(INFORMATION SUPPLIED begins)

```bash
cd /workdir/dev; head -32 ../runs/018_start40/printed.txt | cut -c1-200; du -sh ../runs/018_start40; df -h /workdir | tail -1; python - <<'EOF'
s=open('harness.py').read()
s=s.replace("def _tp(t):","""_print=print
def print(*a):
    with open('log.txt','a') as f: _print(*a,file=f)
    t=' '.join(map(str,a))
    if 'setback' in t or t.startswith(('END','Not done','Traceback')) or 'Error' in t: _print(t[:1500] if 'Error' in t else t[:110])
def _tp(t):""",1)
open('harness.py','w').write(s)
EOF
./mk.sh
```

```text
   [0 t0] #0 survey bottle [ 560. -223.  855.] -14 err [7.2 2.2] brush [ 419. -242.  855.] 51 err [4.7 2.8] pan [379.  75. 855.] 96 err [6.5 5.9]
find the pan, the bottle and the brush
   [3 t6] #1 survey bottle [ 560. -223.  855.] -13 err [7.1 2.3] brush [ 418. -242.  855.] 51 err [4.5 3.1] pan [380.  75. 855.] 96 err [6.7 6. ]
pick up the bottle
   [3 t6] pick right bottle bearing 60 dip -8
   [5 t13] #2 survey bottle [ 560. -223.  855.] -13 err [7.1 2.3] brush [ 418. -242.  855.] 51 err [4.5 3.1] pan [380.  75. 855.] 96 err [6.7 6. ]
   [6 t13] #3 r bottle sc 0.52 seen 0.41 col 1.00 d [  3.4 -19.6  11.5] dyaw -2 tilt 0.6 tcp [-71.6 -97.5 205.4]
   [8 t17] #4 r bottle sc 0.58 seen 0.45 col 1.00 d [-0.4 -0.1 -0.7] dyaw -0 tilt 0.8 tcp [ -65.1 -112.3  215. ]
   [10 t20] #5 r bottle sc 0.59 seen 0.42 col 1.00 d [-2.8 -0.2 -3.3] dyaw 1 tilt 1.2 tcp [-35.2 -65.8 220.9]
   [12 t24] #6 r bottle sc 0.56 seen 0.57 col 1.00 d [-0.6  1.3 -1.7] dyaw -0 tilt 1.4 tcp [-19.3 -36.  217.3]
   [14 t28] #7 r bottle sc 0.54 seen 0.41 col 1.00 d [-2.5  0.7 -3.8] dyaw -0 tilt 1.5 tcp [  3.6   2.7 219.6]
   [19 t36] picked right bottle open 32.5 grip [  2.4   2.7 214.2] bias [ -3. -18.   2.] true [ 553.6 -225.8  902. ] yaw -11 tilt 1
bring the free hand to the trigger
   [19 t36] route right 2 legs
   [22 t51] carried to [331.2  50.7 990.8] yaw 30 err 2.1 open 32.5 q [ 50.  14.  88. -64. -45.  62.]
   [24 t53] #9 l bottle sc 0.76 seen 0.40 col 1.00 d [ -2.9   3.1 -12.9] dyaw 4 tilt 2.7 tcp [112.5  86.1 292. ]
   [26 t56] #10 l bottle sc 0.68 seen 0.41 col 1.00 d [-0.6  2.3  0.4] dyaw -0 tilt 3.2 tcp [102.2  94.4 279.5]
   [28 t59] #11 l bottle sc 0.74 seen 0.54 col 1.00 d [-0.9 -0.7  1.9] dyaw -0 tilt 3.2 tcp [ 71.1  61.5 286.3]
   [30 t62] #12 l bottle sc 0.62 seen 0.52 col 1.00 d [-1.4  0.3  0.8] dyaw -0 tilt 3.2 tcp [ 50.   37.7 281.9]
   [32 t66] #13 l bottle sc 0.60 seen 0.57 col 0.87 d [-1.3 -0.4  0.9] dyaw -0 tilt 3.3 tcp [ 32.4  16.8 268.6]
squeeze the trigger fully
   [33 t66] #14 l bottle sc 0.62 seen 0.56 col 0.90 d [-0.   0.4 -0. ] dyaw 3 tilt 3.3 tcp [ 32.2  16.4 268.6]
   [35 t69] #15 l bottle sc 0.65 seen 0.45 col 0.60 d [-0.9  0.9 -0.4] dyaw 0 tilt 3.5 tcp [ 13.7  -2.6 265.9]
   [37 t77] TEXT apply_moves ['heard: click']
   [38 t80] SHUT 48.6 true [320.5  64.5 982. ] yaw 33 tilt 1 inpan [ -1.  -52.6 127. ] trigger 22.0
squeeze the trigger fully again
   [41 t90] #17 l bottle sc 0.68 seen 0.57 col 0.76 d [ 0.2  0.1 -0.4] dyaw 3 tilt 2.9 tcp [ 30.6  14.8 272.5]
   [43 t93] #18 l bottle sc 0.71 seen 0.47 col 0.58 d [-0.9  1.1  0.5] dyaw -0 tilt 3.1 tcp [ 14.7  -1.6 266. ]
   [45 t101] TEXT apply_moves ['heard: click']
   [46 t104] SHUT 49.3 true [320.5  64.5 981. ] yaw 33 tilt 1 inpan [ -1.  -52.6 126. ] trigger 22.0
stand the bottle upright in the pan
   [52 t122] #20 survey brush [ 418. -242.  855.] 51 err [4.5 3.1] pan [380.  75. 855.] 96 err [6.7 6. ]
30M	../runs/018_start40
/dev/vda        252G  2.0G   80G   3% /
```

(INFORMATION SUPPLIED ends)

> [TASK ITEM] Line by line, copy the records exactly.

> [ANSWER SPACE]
```bash
cd /workdir/dev; head -32 ../runs/018_start40/printed.txt | cut -c1-200; du -sh ../runs/018_start40; df -h /workdir | tail -1; python - <<'EOF'
s=open('harness.py').read()
s=s.replace("def _tp(t):","""_print=print
def print(*a):
    with open('log.txt','a') as f: _print(*a,file=f)
    t=' '.join(map(str,a))
    if 'setback' in t or t.startswith(('END','Not done','Traceback')) or 'Error' in t: _print(t[:1500] if 'Error' in t else t[:110])
def _tp(t):""",1)
open('harness.py','w').write(s)
EOF
./mk.sh
```

```text
   [0 t0] #0 survey bottle [ 560. -223.  855.] -14 err [7.2 2.2] brush [ 419. -242.  855.] 51 err [4.7 2.8] pan [379.  75. 855.] 96 err [6.5 5.9]
find the pan, the bottle and the brush
   [3 t6] #1 survey bottle [ 560. -223.  855.] -13 err [7.1 2.3] brush [ 418. -242.  855.] 51 err [4.5 3.1] pan [380.  75. 855.] 96 err [6.7 6. ]
pick up the bottle
   [3 t6] pick right bottle bearing 60 dip -8
   [5 t13] #2 survey bottle [ 560. -223.  855.] -13 err [7.1 2.3] brush [ 418. -242.  855.] 51 err [4.5 3.1] pan [380.  75. 855.] 96 err [6.7 6. ]
   [6 t13] #3 r bottle sc 0.52 seen 0.41 col 1.00 d [  3.4 -19.6  11.5] dyaw -2 tilt 0.6 tcp [-71.6 -97.5 205.4]
   [8 t17] #4 r bottle sc 0.58 seen 0.45 col 1.00 d [-0.4 -0.1 -0.7] dyaw -0 tilt 0.8 tcp [ -65.1 -112.3  215. ]
   [10 t20] #5 r bottle sc 0.59 seen 0.42 col 1.00 d [-2.8 -0.2 -3.3] dyaw 1 tilt 1.2 tcp [-35.2 -65.8 220.9]
   [12 t24] #6 r bottle sc 0.56 seen 0.57 col 1.00 d [-0.6  1.3 -1.7] dyaw -0 tilt 1.4 tcp [-19.3 -36.  217.3]
   [14 t28] #7 r bottle sc 0.54 seen 0.41 col 1.00 d [-2.5  0.7 -3.8] dyaw -0 tilt 1.5 tcp [  3.6   2.7 219.6]
   [19 t36] picked right bottle open 32.5 grip [  2.4   2.7 214.2] bias [ -3. -18.   2.] true [ 553.6 -225.8  902. ] yaw -11 tilt 1
bring the free hand to the trigger
   [19 t36] route right 2 legs
   [22 t51] carried to [331.2  50.7 990.8] yaw 30 err 2.1 open 32.5 q [ 50.  14.  88. -64. -45.  62.]
   [24 t53] #9 l bottle sc 0.76 seen 0.40 col 1.00 d [ -2.9   3.1 -12.9] dyaw 4 tilt 2.7 tcp [112.5  86.1 292. ]
   [26 t56] #10 l bottle sc 0.68 seen 0.41 col 1.00 d [-0.6  2.3  0.4] dyaw -0 tilt 3.2 tcp [102.2  94.4 279.5]
   [28 t59] #11 l bottle sc 0.74 seen 0.54 col 1.00 d [-0.9 -0.7  1.9] dyaw -0 tilt 3.2 tcp [ 71.1  61.5 286.3]
   [30 t62] #12 l bottle sc 0.62 seen 0.52 col 1.00 d [-1.4  0.3  0.8] dyaw -0 tilt 3.2 tcp [ 50.   37.7 281.9]
   [32 t66] #13 l bottle sc 0.60 seen 0.57 col 0.87 d [-1.3 -0.4  0.9] dyaw -0 tilt 3.3 tcp [ 32.4  16.8 268.6]
squeeze the trigger fully
   [33 t66] #14 l bottle sc 0.62 seen 0.56 col 0.90 d [-0.   0.4 -0. ] dyaw 3 tilt 3.3 tcp [ 32.2  16.4 268.6]
   [35 t69] #15 l bottle sc 0.65 seen 0.45 col 0.60 d [-0.9  0.9 -0.4] dyaw 0 tilt 3.5 tcp [ 13.7  -2.6 265.9]
   [37 t77] TEXT apply_moves ['heard: click']
   [38 t80] SHUT 48.6 true [320.5  64.5 982. ] yaw 33 tilt 1 inpan [ -1.  -52.6 127. ] trigger 22.0
squeeze the trigger fully again
   [41 t90] #17 l bottle sc 0.68 seen 0.57 col 0.76 d [ 0.2  0.1 -0.4] dyaw 3 tilt 2.9 tcp [ 30.6  14.8 272.5]
   [43 t93] #18 l bottle sc 0.71 seen 0.47 col 0.58 d [-0.9  1.1  0.5] dyaw -0 tilt 3.1 tcp [ 14.7  -1.6 266. ]
   [45 t101] TEXT apply_moves ['heard: click']
   [46 t104] SHUT 49.3 true [320.5  64.5 981. ] yaw 33 tilt 1 inpan [ -1.  -52.6 126. ] trigger 22.0
stand the bottle upright in the pan
   [52 t122] #20 survey brush [ 418. -242.  855.] 51 err [4.5 3.1] pan [380.  75. 855.] 96 err [6.7 6. ]
30M	../runs/018_start40
/dev/vda        252G  2.0G   80G   3% /
```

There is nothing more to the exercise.